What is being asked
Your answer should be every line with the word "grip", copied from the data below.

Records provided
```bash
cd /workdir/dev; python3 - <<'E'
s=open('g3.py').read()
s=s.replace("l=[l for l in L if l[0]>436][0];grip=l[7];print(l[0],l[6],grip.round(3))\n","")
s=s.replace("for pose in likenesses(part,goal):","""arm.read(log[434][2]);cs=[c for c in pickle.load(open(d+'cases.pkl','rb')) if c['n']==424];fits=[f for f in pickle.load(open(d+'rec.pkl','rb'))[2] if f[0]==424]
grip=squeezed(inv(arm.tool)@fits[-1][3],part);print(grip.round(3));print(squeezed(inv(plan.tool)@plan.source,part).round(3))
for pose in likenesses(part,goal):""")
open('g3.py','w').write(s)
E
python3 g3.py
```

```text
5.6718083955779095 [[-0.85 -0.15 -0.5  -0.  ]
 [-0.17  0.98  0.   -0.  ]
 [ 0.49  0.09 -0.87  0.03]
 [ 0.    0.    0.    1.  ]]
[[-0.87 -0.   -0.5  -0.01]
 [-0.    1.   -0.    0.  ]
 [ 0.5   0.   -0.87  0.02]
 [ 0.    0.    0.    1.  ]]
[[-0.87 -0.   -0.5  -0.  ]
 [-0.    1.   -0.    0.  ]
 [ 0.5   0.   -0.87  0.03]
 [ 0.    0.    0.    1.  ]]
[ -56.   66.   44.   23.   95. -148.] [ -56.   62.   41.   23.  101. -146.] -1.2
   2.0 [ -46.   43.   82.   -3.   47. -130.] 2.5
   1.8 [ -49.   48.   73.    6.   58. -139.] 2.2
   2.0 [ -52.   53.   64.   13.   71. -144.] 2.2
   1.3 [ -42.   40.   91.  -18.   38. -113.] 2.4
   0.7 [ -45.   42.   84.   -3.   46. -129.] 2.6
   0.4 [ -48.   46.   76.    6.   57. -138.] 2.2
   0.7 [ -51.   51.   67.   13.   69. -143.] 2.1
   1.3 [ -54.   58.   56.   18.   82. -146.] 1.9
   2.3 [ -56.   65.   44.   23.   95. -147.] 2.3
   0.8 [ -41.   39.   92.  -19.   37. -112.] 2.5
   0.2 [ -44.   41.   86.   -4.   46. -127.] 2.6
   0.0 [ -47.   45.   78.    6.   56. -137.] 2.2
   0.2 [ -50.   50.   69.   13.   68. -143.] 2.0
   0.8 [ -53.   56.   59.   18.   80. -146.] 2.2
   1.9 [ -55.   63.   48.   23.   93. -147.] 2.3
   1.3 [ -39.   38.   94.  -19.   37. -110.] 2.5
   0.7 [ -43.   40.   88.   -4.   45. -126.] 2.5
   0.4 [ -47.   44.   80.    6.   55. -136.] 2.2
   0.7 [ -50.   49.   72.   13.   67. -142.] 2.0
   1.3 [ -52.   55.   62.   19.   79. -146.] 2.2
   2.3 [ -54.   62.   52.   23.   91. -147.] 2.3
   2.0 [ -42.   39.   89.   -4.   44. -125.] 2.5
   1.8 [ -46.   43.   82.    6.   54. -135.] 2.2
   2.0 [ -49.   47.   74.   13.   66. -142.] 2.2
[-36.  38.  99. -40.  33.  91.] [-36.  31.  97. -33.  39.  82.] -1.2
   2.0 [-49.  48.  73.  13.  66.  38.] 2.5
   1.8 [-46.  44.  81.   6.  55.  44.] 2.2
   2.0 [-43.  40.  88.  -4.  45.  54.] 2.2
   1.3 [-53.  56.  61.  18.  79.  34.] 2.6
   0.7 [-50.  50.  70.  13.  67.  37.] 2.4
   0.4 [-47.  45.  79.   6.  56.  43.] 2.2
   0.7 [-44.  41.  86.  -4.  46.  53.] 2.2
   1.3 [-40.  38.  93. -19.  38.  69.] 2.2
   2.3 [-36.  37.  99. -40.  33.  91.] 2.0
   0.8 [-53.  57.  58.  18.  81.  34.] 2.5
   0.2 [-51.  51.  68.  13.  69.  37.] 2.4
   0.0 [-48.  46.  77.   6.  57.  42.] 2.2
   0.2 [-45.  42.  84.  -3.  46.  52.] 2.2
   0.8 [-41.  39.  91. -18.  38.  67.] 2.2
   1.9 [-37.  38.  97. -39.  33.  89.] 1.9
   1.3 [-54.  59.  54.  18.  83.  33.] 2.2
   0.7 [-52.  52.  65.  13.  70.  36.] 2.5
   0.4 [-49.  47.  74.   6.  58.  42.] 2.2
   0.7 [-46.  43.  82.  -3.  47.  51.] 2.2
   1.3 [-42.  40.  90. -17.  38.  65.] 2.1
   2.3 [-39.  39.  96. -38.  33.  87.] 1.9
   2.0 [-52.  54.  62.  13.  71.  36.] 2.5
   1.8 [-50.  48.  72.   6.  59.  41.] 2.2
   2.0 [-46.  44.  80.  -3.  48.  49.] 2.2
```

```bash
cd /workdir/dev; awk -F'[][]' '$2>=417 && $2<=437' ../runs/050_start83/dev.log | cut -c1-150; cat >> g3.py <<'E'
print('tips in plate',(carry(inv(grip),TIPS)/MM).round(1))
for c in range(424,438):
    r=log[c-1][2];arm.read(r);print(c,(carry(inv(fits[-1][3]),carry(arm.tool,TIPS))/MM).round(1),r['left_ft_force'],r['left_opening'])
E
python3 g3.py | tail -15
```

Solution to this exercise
s=s.replace("l=[l for l in L if l[0]>436][0];grip=l[7];print(l[0],l[6],grip.round(3))\n","")
grip=squeezed(inv(arm.tool)@fits[-1][3],part);print(grip.round(3));print(squeezed(inv(plan.tool)@plan.source,part).round(3))
print('tips in plate',(carry(inv(grip),TIPS)/MM).round(1))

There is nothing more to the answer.